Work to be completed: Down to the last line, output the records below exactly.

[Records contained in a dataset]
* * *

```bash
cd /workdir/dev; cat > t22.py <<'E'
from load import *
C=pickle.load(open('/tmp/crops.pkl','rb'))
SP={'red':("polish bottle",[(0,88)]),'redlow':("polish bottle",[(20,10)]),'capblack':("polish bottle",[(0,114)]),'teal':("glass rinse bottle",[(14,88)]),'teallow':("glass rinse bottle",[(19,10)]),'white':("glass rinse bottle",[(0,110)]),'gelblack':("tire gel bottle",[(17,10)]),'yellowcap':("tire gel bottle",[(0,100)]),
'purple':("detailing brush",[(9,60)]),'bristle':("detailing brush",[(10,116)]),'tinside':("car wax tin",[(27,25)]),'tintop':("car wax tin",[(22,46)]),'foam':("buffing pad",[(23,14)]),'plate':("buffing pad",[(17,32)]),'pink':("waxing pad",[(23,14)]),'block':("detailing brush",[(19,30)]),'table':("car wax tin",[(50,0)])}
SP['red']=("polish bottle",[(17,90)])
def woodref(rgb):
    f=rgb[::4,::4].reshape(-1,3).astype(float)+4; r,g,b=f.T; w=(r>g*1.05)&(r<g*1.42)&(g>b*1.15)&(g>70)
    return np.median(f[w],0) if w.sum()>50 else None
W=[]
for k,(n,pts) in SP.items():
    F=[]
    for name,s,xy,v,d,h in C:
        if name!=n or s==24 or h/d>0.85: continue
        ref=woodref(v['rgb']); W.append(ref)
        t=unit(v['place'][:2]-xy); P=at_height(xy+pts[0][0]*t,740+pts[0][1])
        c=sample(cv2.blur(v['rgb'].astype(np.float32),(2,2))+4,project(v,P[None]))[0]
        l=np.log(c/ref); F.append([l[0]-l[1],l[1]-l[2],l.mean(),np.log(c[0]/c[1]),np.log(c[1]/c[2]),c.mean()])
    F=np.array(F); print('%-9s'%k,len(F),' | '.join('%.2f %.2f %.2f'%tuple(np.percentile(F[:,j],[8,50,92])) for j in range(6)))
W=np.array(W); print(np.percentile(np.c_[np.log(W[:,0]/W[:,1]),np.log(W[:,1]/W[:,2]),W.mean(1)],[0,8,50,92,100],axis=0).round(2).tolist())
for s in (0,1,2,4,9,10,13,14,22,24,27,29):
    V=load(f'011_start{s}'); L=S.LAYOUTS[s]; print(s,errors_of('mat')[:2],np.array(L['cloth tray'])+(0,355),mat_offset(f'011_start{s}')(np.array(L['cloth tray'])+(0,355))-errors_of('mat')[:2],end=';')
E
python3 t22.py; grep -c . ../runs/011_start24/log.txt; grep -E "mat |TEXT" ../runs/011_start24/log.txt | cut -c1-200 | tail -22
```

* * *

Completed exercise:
```bash
cd /workdir/dev; cat > t22.py <<'E'
from load import *
C=pickle.load(open('/tmp/crops.pkl','rb'))
SP={'red':("polish bottle",[(0,88)]),'redlow':("polish bottle",[(20,10)]),'capblack':("polish bottle",[(0,114)]),'teal':("glass rinse bottle",[(14,88)]),'teallow':("glass rinse bottle",[(19,10)]),'white':("glass rinse bottle",[(0,110)]),'gelblack':("tire gel bottle",[(17,10)]),'yellowcap':("tire gel bottle",[(0,100)]),
'purple':("detailing brush",[(9,60)]),'bristle':("detailing brush",[(10,116)]),'tinside':("car wax tin",[(27,25)]),'tintop':("car wax tin",[(22,46)]),'foam':("buffing pad",[(23,14)]),'plate':("buffing pad",[(17,32)]),'pink':("waxing pad",[(23,14)]),'block':("detailing brush",[(19,30)]),'table':("car wax tin",[(50,0)])}
SP['red']=("polish bottle",[(17,90)])
def woodref(rgb):
    f=rgb[::4,::4].reshape(-1,3).astype(float)+4; r,g,b=f.T; w=(r>g*1.05)&(r<g*1.42)&(g>b*1.15)&(g>70)
    return np.median(f[w],0) if w.sum()>50 else None
W=[]
for k,(n,pts) in SP.items():
    F=[]
    for name,s,xy,v,d,h in C:
        if name!=n or s==24 or h/d>0.85: continue
        ref=woodref(v['rgb']); W.append(ref)
        t=unit(v['place'][:2]-xy); P=at_height(xy+pts[0][0]*t,740+pts[0][1])
        c=sample(cv2.blur(v['rgb'].astype(np.float32),(2,2))+4,project(v,P[None]))[0]
        l=np.log(c/ref); F.append([l[0]-l[1],l[1]-l[2],l.mean(),np.log(c[0]/c[1]),np.log(c[1]/c[2]),c.mean()])
    F=np.array(F); print('%-9s'%k,len(F),' | '.join('%.2f %.2f %.2f'%tuple(np.percentile(F[:,j],[8,50,92])) for j in range(6)))
W=np.array(W); print(np.percentile(np.c_[np.log(W[:,0]/W[:,1]),np.log(W[:,1]/W[:,2]),W.mean(1)],[0,8,50,92,100],axis=0).round(2).tolist())
for s in (0,1,2,4,9,10,13,14,22,24,27,29):
    V=load(f'011_start{s}'); L=S.LAYOUTS[s]; print(s,errors_of('mat')[:2],np.array(L['cloth tray'])+(0,355),mat_offset(f'011_start{s}')(np.array(L['cloth tray'])+(0,355))-errors_of('mat')[:2],end=';')
E
python3 t22.py; grep -c . ../runs/011_start24/log.txt; grep -E "mat |TEXT" ../runs/011_start24/log.txt | cut -c1-200 | tail -22
```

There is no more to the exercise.